Anyone with information on these currents?
@Francois G I really appreciate your help with this, but these certainly depend on various operating conditions. (obviously, I know)
The documentation states that the HV winding of the power transformer should be able to deliver at least 150 mA, so maybe we can use that as a coarse measure of the overall load of the circuit?
How would one represent that in PSUD2?
I think I might just build with the supplied BOM and carefully measure everything under variac and in stages.
Many have built this amp, so maybe I worry about nothing.
It would still be nice to know if such things can be estimated ahead of time without live experiments, but maybe that’s not possible.
The documentation states that the HV winding of the power transformer should be able to deliver at least 150 mA, so maybe we can use that as a coarse measure of the overall load of the circuit?
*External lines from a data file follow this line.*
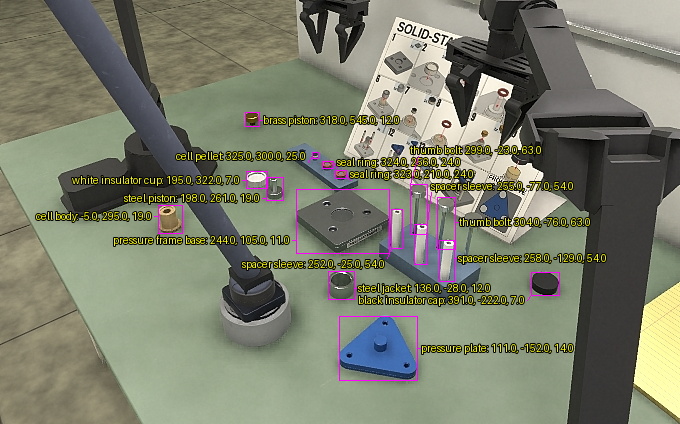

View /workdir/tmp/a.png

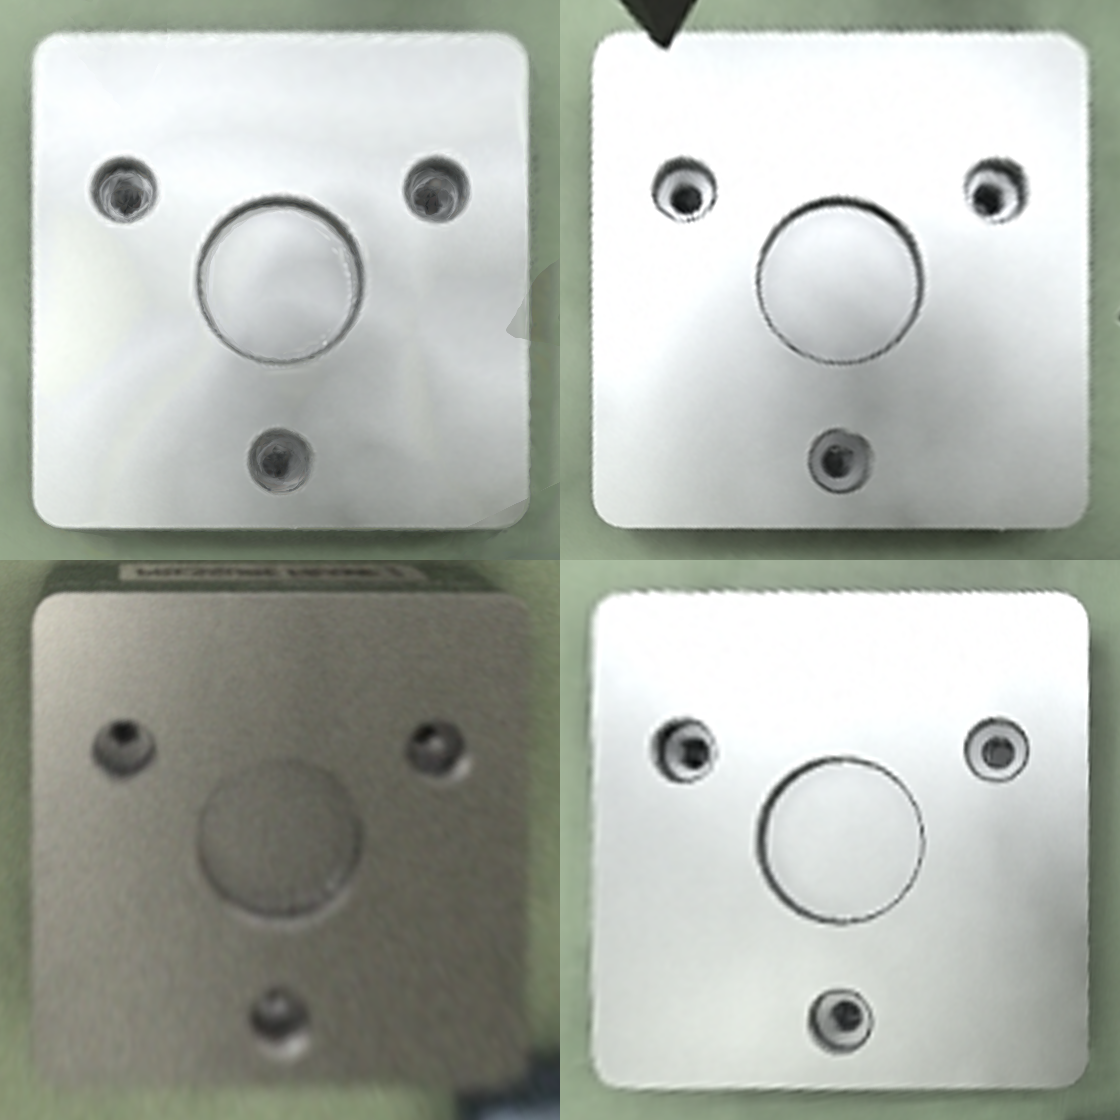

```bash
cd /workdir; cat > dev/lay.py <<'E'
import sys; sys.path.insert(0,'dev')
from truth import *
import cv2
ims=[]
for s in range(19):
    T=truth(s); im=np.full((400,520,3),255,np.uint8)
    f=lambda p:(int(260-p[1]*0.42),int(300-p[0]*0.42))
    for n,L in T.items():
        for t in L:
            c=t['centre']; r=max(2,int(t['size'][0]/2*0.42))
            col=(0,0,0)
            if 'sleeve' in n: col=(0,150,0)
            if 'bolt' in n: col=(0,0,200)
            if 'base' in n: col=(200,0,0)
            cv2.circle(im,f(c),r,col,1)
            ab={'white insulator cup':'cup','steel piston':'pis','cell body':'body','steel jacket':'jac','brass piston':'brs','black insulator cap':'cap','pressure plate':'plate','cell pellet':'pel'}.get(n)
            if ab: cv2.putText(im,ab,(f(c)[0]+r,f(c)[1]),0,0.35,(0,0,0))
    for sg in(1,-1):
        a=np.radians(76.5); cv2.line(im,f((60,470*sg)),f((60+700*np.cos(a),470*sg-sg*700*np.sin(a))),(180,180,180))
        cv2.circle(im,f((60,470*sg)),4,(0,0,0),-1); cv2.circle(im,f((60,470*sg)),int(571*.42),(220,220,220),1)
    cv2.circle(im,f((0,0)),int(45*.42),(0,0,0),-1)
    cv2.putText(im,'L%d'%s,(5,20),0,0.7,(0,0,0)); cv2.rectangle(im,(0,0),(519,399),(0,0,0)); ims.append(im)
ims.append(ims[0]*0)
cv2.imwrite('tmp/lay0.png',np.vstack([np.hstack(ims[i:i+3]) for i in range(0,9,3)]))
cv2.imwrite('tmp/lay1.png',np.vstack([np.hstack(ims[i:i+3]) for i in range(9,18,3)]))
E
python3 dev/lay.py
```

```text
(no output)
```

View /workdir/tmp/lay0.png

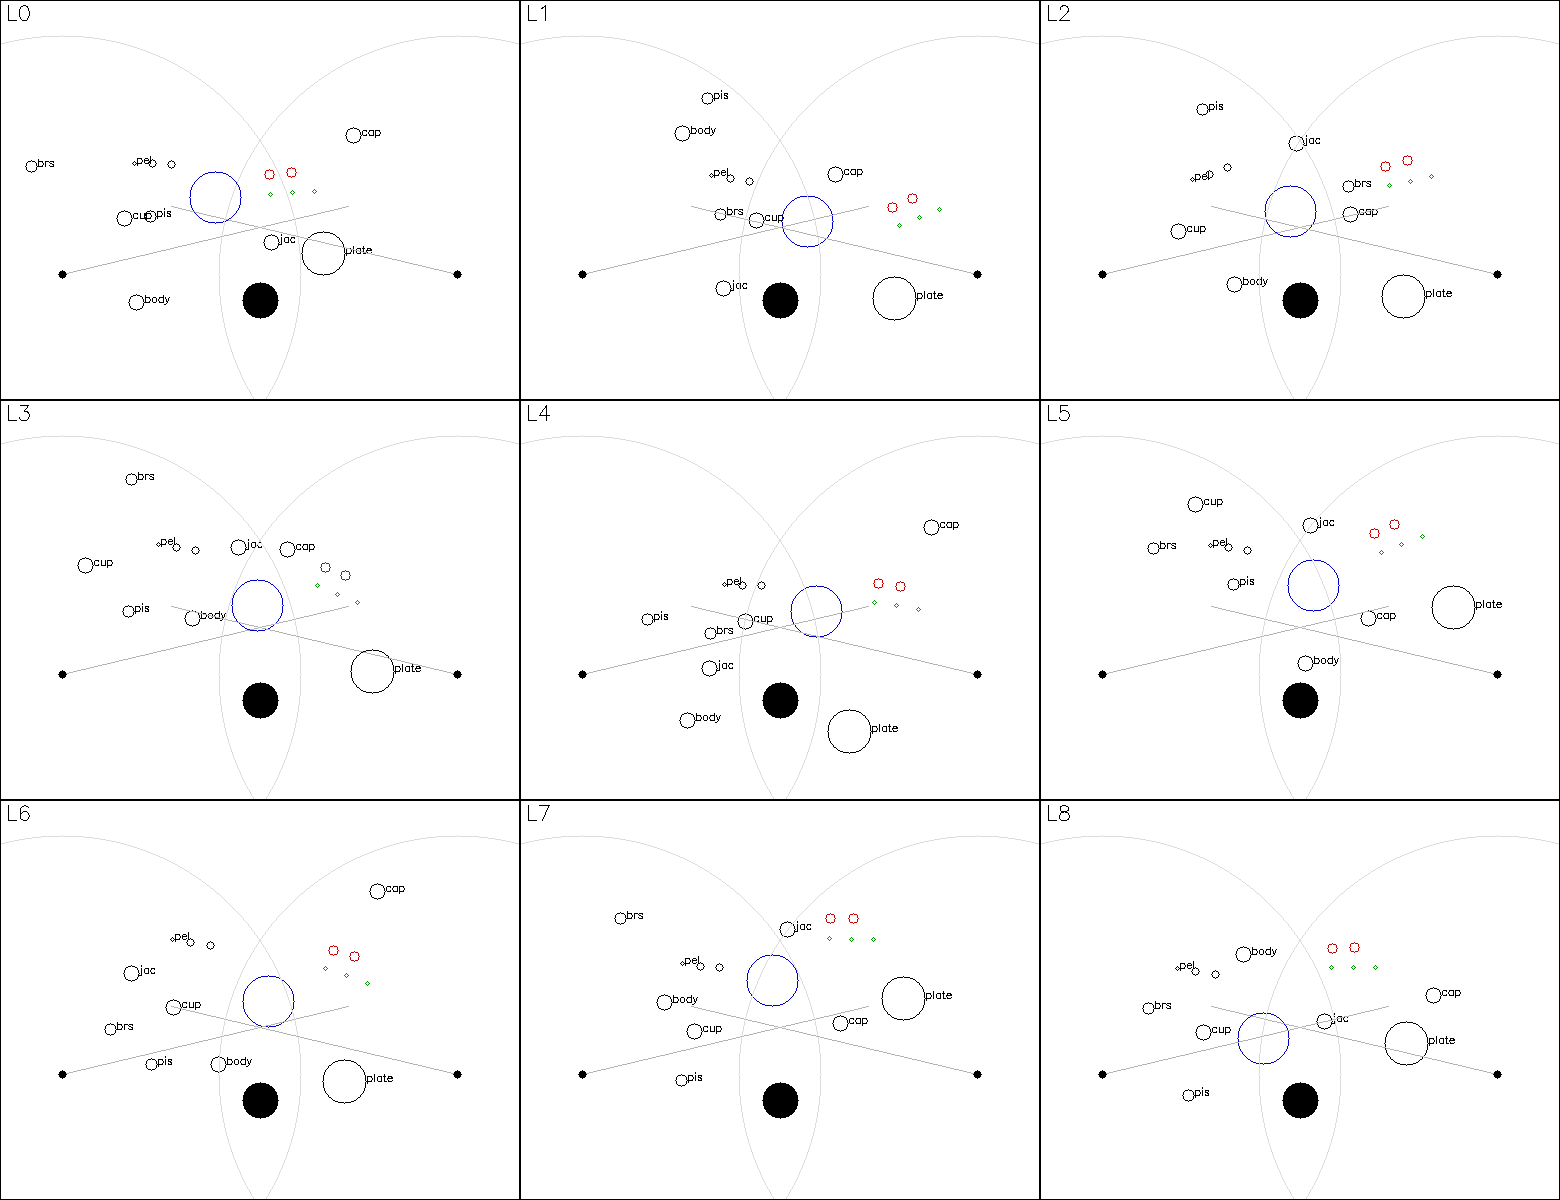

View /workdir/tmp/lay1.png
How would one represent that in PSUD2?
I think I might just build with the supplied BOM and carefully measure everything under variac and in stages.
Many have built this amp, so maybe I worry about nothing.
It would still be nice to know if such things can be estimated ahead of time without live experiments, but maybe that’s not possible.
You can add a current load in PSU2 to represent the current draw of the amp.
Apply a delay time to the current load and you can visualise the effect of loading the power supply.
Apply a delay time to the current load and you can visualise the effect of loading the power supply.